La differenza che passa tra chi si definisce avanguardia di classe, o comunista/i ed i movimenti di massa, sta nel fatto che i primi partono da idee, i secondi dalle loro necessità materiali oggettive. Ora, che settori di massa giovanili che approssimano alla lotta per l’incedere della crisi senza una visione ampia dello scontro di classe, è del tutto naturale. Lo è un po’ meno che gruppi e formazioni politiche del vecchio ciclo si comportino da pesce in barile scindendo completamente l’azione in patria dal come la patria si comporta fuori dai propri confini, Libia in primis, Afghanistan, e cosi via.

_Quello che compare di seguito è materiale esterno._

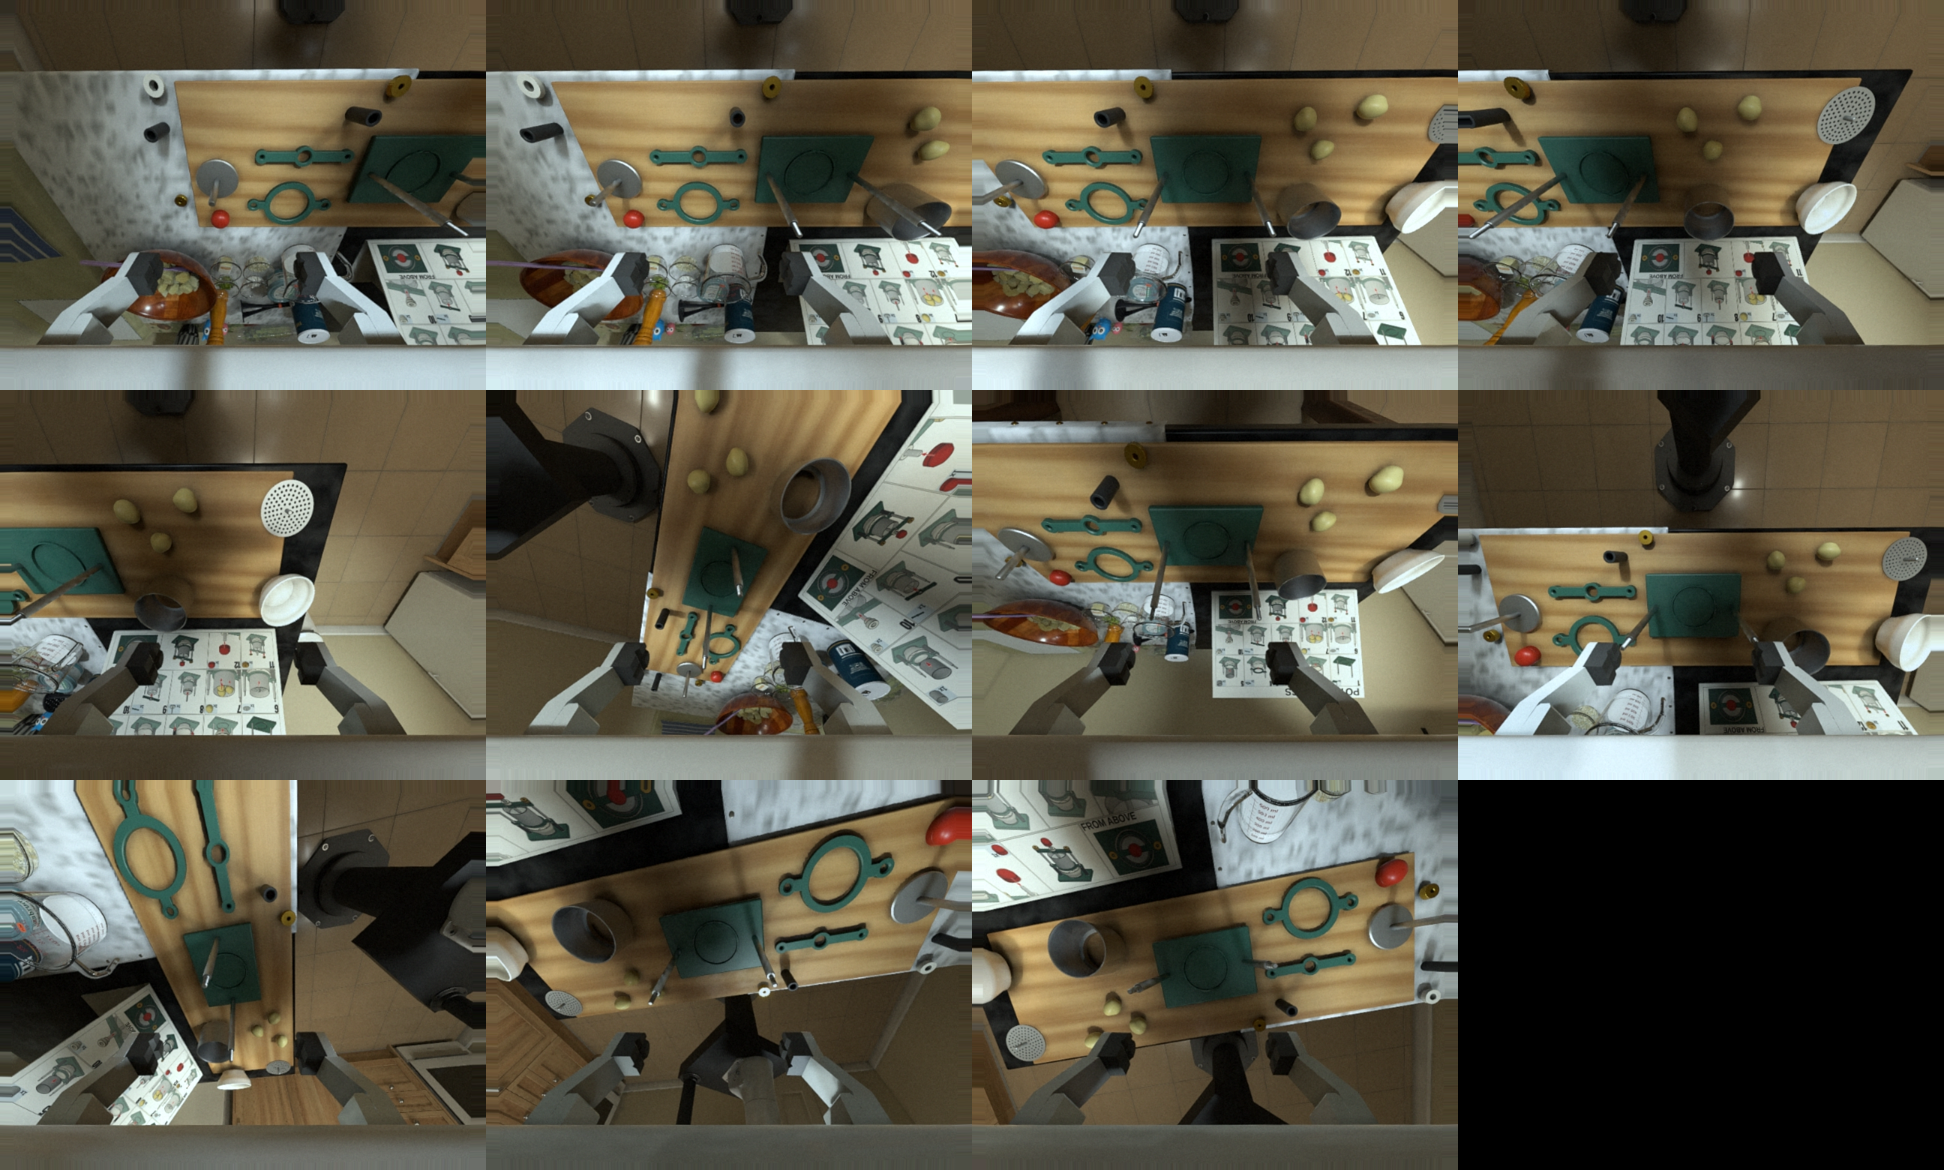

Sbaglieremmo però, saremmo cioè poco dialettici, se dovessimo scambiare il dato odierno del ‘vuoto politico’ del movimento di massa per come si è espresso il 15 di ottobre come dato definitivo. Così come non esiste il vuoto d’aria, non esiste il vuoto in politica. Si tratta di uno stadio ancora troppo evanescente dei contenuti di classe, troppo molecolare, poco condensato, sa più di vento di scirocco estivo che di una fredda tramontana invernale, ma esso è destinato a modificarsi coll’aggravarsi della crisi e proprio la scesa in campo d’oggi sta a dimostrare che non è possibile un ricompattamento di un fronte occidentale interclassista contro i paesi ex coloniali. Questa è la vera questione da porre e saper porre, altro che lacrimare per <>, come se questa fosse riposta in un ripostiglio da dove la si potrebbe prendere e farne uso in qualsiasi momento. Essa, una politica di classe, è frutto dell’aggravarsi della crisi, questo è il modo materialista di porre la questione. Guardare all’oggi con le lenti del passato, vuol dire non capire che il modo di produzione capitalistico è divenuto Sistema del Capitale, che come tale non può permettersi oggi quello che si è potuto permettere per il passato, vuol dire che non può ripetersi allo stesso modo di come si espresse nei due conflitti mondiali. Non incanta più nessuno il paternalismo di Draghi e soci nei confronti dei manifestanti pacifici. Pagnotte ci vogliono!!, non pacche sulle spalle.
Non sarebbe male se piuttosto che sperticarci in inutili discussioni su chi più è fallace dei raggruppamenti di sinistra, ci dedicassimo a fare il punto sullo stato di salute dell’accumulazione. Sarebbe molto, ma molto più proficuo e potremmo attrezzarci meglio, ed essere più preparati, ai compiti che in un modo o in un altro ci attendono. Questo per un verso. Per l’altro verso, incominciare a coordinarsi perlomeno fra quei compagni e gruppi che stanno grossomodo sullo stesso terreno politico. Visto che invitiamo i lavoratori a farlo – cosi come scrivono i compagni del ‘che fare’ – non si capisce perché non lo debbano incominciare a fare quelli che esortano gli altri a farlo.
Un convegno sulla crisi, un coordinamento stabile, vero, su di una piattaforma i cui contenuti sono emersi in questi giorni in tutta evidenza.